FUCKFUCKFUCKFUCKFUCK.
*ooh shock grace has a foul mouth*
yes i do.
this is a post decicated to venting my frustation and i dont bloody care how u see it so there u worthless asshole. I AM NOT BEING EMO.
my mother is the cause, as always and dont any of u pissers try to say anth stupid like "oh grace dont be such a spoiled brat lah shes ur mother leh" SO WHAT I DONT CARE IF SHE IS MY MOTHER I JUST WANT TO SCOLD AS MUCH AS I CAN SO NO ONE BETTER SAY ANTH LIKE THAT ESP U YIYIN COS U'VE SAID BEFORE AND LEMME TELL U I DONT NID U OR ANYONE ELSE TO TELL ME.
yeah now let me give the reason of this vengeful post.
apparently, i can go to chalet on one condition, that i dont stay overnight. HAH. let me repeat that, HAH. HAH again and double HAH. why? why cant i stay? oh nth shes probably just fucking paranoid that oh, i dunno, that i'll get raped or smth. oh gee, that isnt too bad, perhaps i'll get kidnapped, robbed, molested, raped, cut, disfigured...hmm maybe disembowelled oh haha wad da hell is that i dont even noe it just feels gd to type it. yeah hey maybe if im lucky i'll attract the attention of those ppl who kidnap ppl, chop off their limbs de & get sold to Malaysia to be a beggar in the streets. wow that is so cool i hope i get to try it.
oh hey wait! why am i being so negative? aw i shd just be incredibly happy i even get to go in the first place yeah? okay! i'll go! oh no i cant! i cant risk the chance of me being abducted on the way to and fro! what if i get sold to be a ... i dunno what izit they sell ppl to be these days. nope, i cant risk me going out at all. yup i'll just stay home & mope. nah my mom wont lemme do that i'll probably hv to mop the floor, not sit and mope ard.
yep that is basically the reason i can stay: i'll 'do smth wrong & regret it the rest of my life'.
smth like, get drunk there then allow myslf to be taken advantage of by some cheeko peh
yes, i will, because i am so mortally weak that i'll never be able to make the right decision - heck! i cant even be trusted upon to actually MAKE a decision, much less the right one! uh huh, im way better off staying home away frm all the dangers of the world. oh except that there are dangers at home too, arent there?
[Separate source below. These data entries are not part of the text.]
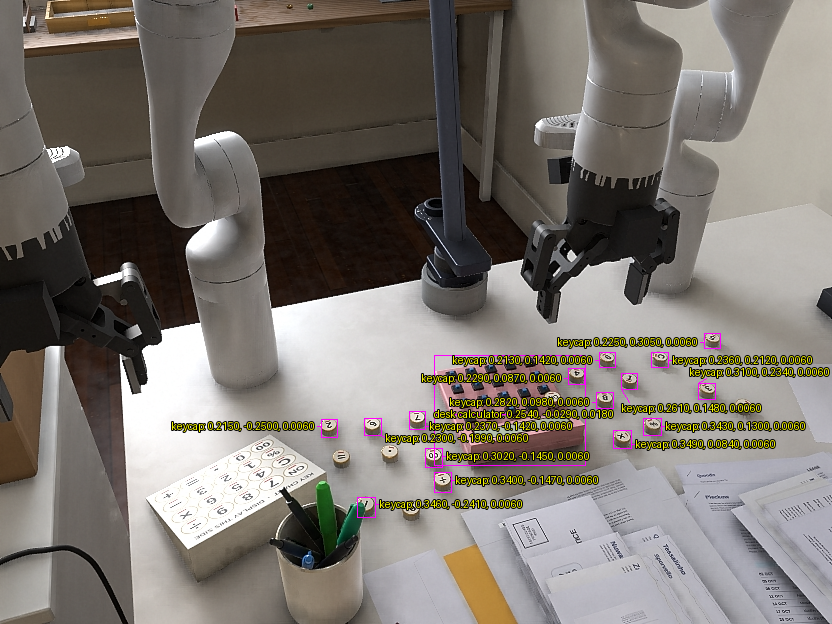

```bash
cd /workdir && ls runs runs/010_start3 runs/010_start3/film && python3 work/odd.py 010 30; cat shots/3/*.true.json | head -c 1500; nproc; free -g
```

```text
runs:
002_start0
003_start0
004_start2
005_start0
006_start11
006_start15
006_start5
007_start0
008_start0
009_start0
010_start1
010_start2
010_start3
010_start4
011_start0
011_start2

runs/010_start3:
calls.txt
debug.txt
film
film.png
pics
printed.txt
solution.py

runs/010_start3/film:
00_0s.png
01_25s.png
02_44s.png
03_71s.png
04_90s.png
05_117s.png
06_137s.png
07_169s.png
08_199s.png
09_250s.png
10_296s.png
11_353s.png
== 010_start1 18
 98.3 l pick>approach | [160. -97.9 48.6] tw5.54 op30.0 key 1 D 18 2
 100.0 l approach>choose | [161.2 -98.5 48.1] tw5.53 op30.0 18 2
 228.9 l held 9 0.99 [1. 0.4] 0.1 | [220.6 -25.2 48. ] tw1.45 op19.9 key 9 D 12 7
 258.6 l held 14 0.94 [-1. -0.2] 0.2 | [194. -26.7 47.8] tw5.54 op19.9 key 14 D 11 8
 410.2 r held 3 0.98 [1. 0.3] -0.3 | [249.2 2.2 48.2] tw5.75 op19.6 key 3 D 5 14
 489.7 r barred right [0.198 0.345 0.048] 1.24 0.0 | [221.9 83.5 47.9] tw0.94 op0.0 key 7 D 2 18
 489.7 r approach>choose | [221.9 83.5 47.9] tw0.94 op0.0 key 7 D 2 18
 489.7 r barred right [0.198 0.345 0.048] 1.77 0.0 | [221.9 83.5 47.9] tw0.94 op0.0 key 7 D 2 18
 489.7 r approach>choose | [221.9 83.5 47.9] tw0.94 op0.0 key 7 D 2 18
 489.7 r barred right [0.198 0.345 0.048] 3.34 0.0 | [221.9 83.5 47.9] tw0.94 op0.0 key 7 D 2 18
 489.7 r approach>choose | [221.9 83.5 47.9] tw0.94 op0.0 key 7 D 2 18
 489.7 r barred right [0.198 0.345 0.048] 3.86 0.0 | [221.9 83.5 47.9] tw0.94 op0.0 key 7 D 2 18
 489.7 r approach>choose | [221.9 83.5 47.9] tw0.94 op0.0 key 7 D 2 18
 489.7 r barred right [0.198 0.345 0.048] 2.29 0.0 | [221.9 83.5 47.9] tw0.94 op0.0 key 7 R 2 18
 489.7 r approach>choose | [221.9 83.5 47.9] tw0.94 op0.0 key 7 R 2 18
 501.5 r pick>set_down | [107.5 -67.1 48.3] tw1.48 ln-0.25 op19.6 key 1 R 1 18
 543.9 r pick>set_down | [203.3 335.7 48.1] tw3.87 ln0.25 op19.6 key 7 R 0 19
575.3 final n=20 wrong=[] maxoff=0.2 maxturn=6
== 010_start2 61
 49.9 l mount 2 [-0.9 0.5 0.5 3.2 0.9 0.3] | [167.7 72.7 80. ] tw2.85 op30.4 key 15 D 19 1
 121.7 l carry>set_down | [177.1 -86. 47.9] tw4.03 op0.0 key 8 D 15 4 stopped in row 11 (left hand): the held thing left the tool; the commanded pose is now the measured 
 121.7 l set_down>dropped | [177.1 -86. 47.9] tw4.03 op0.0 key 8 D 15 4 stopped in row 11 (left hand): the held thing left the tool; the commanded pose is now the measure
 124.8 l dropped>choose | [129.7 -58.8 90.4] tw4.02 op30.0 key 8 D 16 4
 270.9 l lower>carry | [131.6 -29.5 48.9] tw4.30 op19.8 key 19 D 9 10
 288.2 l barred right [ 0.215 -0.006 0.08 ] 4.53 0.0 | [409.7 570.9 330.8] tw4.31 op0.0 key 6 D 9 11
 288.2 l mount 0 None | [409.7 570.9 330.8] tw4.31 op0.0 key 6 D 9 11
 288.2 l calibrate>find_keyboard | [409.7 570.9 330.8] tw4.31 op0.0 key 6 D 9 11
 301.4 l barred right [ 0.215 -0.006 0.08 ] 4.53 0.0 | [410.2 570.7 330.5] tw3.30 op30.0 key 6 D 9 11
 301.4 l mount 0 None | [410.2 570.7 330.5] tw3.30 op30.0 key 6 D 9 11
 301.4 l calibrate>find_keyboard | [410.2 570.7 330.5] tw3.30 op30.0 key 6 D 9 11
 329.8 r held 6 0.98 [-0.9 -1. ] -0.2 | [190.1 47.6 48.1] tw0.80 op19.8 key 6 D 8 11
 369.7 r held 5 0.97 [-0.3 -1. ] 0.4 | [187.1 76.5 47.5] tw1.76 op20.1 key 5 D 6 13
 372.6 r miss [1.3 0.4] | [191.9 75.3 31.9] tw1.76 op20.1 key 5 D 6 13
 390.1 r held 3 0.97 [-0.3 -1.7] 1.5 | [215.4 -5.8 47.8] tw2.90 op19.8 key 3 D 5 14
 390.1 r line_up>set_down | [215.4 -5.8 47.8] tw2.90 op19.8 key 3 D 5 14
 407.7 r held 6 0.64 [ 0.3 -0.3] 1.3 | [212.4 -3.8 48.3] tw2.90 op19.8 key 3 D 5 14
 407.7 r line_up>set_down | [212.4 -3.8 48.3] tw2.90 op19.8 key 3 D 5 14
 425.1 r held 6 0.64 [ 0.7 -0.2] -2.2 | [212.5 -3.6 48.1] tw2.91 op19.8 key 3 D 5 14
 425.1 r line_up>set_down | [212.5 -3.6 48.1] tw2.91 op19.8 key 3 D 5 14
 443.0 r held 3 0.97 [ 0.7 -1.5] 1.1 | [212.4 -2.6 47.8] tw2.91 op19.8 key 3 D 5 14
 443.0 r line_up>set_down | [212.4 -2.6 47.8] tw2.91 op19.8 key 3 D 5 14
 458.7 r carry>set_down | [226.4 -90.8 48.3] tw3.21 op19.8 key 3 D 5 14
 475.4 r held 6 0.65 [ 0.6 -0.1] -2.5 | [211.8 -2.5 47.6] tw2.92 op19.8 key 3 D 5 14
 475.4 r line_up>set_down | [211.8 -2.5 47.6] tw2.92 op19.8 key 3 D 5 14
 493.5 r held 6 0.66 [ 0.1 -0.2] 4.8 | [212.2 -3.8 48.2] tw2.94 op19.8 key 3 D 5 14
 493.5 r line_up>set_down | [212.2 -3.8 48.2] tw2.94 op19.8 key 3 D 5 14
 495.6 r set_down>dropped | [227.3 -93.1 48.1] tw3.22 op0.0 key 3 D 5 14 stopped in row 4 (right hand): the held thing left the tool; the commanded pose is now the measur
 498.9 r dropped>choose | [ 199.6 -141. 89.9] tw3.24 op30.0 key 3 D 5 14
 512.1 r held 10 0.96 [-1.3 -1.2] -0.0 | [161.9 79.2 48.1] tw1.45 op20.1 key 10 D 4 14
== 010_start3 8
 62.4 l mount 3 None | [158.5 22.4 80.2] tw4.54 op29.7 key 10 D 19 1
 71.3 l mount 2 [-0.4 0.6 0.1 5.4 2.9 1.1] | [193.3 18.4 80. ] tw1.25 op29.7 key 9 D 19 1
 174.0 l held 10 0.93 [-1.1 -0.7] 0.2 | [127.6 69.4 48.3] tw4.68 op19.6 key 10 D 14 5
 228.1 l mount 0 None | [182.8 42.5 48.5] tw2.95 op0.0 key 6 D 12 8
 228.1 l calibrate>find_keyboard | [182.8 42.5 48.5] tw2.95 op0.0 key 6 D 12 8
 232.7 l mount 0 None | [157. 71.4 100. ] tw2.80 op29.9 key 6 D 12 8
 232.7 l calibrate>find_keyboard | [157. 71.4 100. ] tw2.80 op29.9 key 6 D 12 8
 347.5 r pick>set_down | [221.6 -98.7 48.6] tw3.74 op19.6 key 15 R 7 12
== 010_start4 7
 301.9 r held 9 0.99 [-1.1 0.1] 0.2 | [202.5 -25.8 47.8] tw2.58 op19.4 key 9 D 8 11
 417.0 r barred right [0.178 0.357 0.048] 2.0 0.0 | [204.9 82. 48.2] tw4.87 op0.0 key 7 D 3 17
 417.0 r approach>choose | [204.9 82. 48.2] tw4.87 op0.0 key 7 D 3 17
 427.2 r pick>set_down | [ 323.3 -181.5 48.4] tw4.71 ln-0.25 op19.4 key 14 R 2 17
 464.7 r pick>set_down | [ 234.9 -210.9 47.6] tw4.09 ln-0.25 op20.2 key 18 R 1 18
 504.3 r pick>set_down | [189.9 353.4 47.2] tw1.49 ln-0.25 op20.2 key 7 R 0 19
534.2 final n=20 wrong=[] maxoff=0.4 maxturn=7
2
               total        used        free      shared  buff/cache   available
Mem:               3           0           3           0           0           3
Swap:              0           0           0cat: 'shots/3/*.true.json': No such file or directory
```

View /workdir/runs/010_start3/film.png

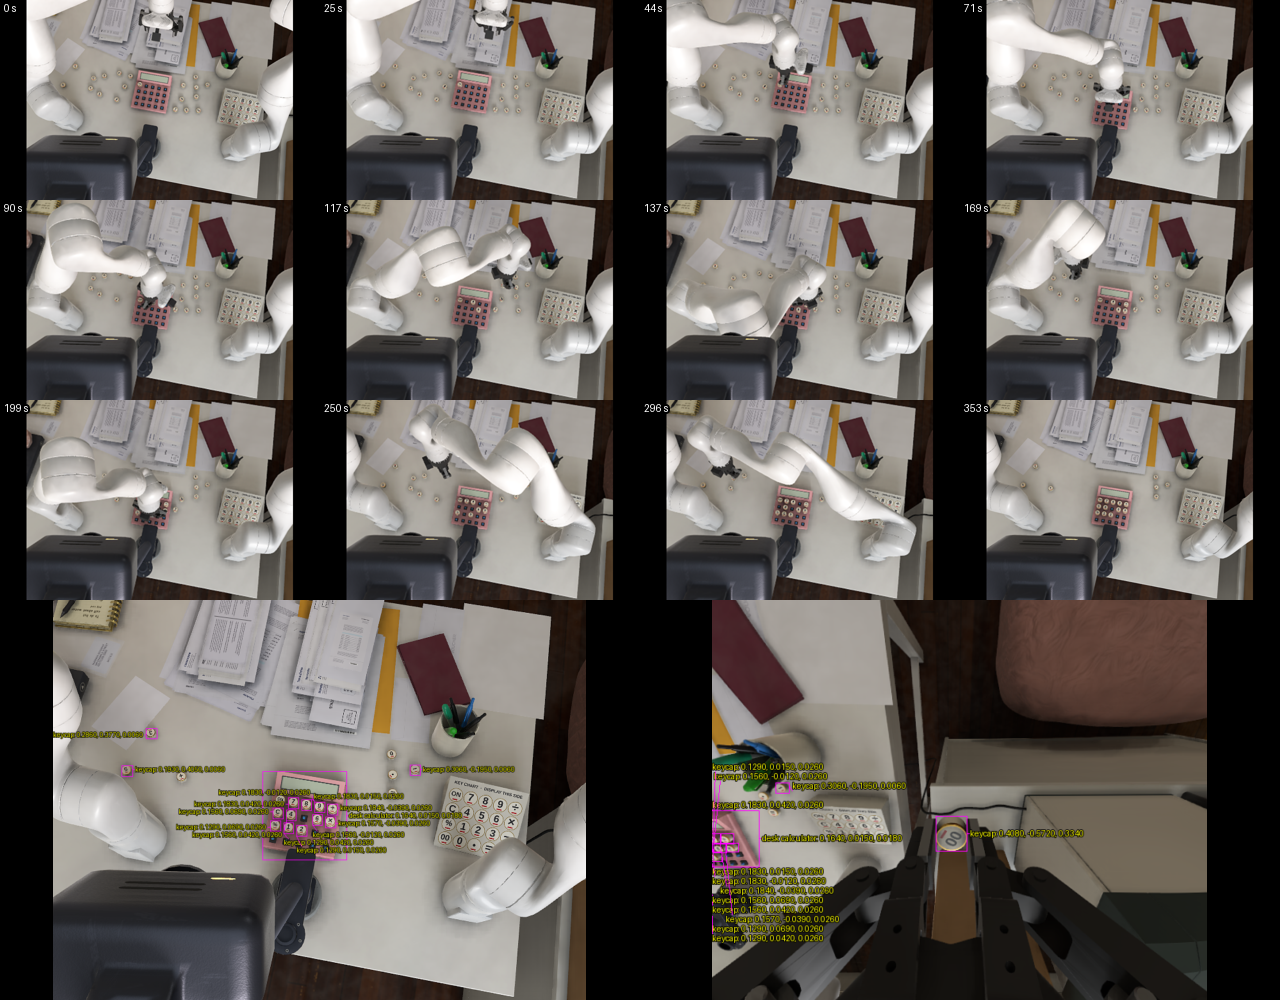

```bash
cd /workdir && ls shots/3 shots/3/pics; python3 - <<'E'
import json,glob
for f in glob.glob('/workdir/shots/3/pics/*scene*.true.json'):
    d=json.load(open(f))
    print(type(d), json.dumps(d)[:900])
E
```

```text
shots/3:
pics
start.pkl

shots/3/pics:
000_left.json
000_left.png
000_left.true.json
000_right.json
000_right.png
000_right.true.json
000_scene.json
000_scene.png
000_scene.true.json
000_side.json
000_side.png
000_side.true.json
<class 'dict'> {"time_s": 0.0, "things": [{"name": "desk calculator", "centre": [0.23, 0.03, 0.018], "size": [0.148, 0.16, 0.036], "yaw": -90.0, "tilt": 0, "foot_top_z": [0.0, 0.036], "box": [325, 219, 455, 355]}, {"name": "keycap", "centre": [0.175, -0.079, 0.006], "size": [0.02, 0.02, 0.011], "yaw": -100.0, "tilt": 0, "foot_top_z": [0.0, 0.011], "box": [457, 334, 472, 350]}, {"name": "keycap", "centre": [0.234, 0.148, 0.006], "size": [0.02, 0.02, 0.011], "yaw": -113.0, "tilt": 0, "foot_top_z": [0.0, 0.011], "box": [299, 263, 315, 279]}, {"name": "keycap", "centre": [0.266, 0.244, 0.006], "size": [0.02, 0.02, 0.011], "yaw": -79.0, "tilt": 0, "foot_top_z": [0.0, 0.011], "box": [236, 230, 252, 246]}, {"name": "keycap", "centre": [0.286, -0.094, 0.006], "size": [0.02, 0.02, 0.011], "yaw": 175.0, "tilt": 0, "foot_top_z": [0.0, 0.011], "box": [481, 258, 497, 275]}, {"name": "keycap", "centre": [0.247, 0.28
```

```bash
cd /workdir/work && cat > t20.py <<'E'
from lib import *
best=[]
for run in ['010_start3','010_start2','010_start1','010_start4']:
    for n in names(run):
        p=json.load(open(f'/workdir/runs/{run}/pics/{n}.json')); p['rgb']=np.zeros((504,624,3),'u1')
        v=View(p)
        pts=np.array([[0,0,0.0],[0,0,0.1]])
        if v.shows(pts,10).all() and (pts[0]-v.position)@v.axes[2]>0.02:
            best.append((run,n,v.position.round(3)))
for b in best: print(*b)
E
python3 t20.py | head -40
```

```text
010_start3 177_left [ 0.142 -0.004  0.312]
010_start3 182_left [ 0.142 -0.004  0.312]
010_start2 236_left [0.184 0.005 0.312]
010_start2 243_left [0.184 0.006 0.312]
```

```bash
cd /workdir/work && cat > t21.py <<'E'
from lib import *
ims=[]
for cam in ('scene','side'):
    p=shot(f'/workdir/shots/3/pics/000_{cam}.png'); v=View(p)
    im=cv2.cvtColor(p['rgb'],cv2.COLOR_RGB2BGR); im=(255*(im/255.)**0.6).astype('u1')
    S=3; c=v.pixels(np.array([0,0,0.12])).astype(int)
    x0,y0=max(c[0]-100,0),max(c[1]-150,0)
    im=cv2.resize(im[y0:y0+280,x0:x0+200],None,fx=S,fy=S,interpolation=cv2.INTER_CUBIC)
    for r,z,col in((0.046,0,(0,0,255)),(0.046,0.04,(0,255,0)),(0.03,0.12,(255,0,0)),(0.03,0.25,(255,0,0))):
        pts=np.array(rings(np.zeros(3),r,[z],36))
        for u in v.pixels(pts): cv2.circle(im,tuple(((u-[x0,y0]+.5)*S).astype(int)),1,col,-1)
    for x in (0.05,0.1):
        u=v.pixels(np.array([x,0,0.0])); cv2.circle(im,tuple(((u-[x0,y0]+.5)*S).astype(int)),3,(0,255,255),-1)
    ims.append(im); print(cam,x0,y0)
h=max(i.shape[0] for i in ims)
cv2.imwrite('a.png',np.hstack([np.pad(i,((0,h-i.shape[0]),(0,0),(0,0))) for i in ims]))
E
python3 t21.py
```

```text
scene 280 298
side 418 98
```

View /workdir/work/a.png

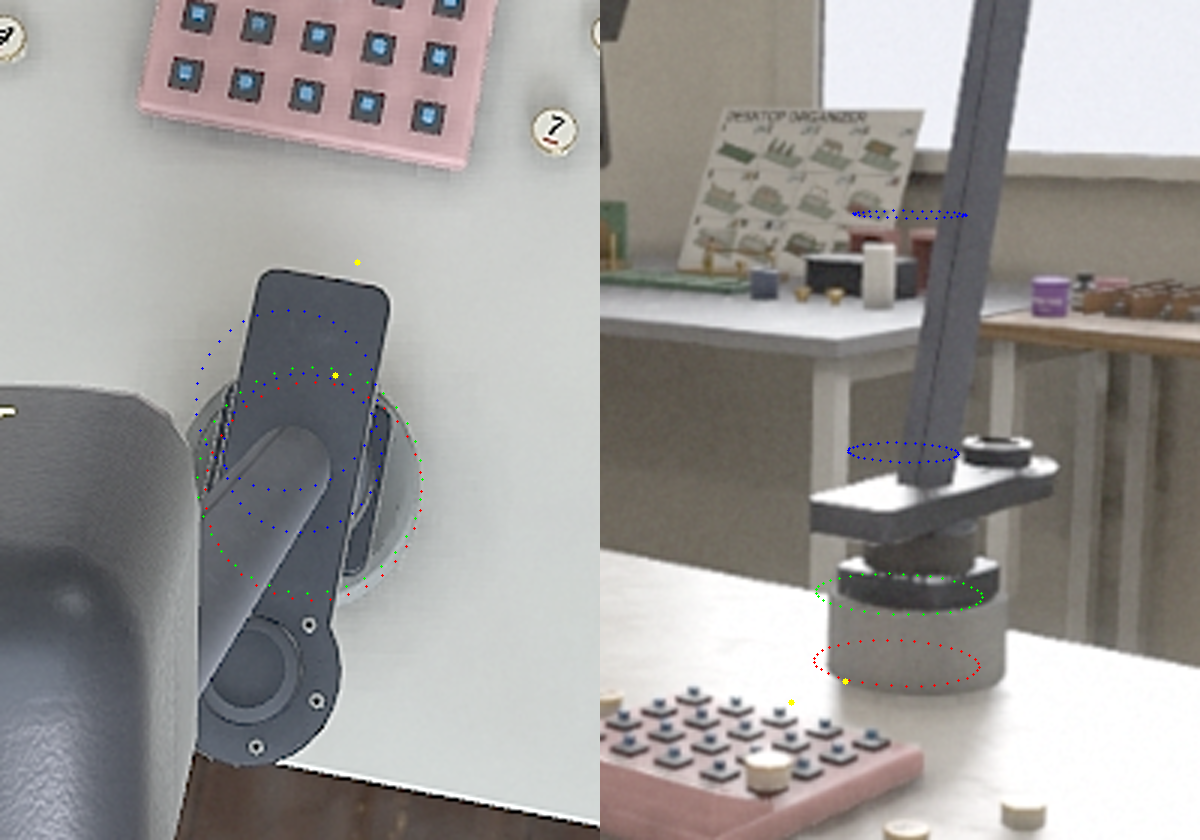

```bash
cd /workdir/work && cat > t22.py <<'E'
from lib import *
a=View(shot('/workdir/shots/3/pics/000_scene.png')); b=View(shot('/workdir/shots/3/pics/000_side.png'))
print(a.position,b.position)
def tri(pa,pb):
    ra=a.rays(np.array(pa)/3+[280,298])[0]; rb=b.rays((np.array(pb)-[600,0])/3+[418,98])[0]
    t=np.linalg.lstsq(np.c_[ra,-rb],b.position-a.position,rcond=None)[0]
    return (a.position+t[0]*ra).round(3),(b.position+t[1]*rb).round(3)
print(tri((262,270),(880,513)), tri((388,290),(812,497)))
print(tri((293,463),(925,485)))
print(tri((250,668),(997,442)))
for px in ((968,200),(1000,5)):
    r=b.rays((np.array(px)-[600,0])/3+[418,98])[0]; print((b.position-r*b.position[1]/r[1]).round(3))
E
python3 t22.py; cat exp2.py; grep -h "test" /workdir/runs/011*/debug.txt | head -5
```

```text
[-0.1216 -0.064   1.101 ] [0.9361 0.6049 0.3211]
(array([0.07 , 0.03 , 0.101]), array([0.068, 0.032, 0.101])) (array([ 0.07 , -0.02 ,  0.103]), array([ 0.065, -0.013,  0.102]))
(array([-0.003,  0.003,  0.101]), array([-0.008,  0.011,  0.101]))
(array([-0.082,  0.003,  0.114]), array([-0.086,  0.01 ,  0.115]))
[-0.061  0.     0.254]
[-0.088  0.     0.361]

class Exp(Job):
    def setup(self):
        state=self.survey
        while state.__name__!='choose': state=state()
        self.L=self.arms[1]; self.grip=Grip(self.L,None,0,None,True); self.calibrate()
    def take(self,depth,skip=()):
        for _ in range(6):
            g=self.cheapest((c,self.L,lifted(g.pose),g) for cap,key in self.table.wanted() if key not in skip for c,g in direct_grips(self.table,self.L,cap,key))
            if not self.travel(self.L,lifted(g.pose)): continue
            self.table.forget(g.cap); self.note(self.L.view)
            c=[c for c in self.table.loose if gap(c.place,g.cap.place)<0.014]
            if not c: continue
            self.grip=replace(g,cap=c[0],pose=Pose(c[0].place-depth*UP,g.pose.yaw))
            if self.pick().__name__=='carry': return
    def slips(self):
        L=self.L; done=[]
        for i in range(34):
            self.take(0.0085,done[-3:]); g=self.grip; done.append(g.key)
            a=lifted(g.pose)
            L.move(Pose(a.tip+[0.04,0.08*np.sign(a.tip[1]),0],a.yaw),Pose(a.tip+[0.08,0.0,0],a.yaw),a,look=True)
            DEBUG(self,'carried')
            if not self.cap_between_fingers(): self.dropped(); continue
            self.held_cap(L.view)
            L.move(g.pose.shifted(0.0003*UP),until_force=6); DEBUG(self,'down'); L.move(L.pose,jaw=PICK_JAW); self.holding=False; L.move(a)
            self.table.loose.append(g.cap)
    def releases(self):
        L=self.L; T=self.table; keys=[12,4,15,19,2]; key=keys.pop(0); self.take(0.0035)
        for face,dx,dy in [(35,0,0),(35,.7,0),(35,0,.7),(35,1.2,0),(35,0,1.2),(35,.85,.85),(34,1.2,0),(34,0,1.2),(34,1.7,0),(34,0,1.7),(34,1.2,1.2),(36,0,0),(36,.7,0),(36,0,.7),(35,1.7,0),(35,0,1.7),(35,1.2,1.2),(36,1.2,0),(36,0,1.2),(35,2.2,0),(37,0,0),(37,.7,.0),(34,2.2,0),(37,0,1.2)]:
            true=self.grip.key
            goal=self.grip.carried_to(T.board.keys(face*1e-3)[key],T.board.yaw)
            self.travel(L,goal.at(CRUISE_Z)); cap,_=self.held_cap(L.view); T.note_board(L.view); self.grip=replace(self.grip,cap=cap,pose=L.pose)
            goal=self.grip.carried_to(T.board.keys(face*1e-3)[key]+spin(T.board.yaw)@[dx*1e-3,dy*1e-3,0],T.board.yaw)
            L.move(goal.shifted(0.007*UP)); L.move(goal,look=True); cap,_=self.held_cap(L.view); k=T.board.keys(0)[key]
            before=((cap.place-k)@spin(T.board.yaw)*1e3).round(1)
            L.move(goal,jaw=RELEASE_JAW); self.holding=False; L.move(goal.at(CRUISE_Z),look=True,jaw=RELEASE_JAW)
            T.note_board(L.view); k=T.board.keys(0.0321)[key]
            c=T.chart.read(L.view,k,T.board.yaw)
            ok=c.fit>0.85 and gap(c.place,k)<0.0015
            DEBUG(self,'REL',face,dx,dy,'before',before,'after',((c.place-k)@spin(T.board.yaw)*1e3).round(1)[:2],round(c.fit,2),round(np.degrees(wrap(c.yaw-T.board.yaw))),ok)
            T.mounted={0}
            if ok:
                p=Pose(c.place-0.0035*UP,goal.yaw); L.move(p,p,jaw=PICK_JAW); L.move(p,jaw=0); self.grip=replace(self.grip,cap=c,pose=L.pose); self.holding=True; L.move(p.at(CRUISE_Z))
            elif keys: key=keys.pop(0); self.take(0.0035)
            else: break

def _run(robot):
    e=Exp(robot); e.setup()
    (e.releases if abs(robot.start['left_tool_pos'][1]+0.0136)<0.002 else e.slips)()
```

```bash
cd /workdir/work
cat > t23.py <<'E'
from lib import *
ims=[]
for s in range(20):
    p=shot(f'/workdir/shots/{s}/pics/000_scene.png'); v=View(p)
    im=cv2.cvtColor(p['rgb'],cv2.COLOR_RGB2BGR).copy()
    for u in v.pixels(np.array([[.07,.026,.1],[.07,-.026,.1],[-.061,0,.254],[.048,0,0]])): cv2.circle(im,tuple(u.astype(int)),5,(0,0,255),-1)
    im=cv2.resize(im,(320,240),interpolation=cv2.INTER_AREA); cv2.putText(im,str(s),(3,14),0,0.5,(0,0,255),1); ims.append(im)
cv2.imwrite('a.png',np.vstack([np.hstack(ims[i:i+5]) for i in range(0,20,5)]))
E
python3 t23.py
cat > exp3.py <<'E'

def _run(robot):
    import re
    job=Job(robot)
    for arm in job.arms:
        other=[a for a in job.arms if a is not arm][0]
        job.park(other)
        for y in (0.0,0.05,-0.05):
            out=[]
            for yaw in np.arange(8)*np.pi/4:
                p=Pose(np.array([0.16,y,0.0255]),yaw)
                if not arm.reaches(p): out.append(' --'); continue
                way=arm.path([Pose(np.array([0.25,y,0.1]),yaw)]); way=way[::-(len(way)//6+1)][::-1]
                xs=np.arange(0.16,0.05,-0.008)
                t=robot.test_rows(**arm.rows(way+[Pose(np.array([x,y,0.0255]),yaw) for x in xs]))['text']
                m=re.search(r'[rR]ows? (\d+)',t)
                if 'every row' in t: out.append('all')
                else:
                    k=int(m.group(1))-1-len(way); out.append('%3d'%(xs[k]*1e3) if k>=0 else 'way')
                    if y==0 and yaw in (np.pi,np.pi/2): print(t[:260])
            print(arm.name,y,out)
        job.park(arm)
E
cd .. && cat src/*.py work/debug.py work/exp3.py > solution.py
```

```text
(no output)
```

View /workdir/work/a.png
GEE what shd i do then?
let me small stupid pathetic reason of a daughter attempt to make the correct decision. go chalet thou i cant stay?
NO FUCKING WAY.
im staying home.
because really, what is the POINT of going there, paying for everything and getting only half the fun of actually being there?
let me list the things i'll miss: the nightwalk, the ghost stories, the late night poker games, the suppers, the stay-up-chats, the odd dirty jokes floating ard, the conversations, the communication, the whole bonding thing. oh pooh that really isnt missing alot og things i shd stop being such a mule-headed ass abt it and just GO yeah?
no.
what is it to my mother i'll nvr be able to maintain a healthy friendship with anybody because half the time im missing out on things cos she being overprotective?
what is it to her that i'll probably become an adult with no experience of ever being really independent while taking care of myslf in a foreign place then everyone will label me a freakin loser and i'll nvr hv ny proper decent person as a fren and i'll live to be a loner all the rest of my (pathetic) life and i'll die alone just cos shes being paranoid?
oh nth, of cos.
she'll be gone by then so duh, she wont get to see my in my loserish state so whatever, heck cares lah hor.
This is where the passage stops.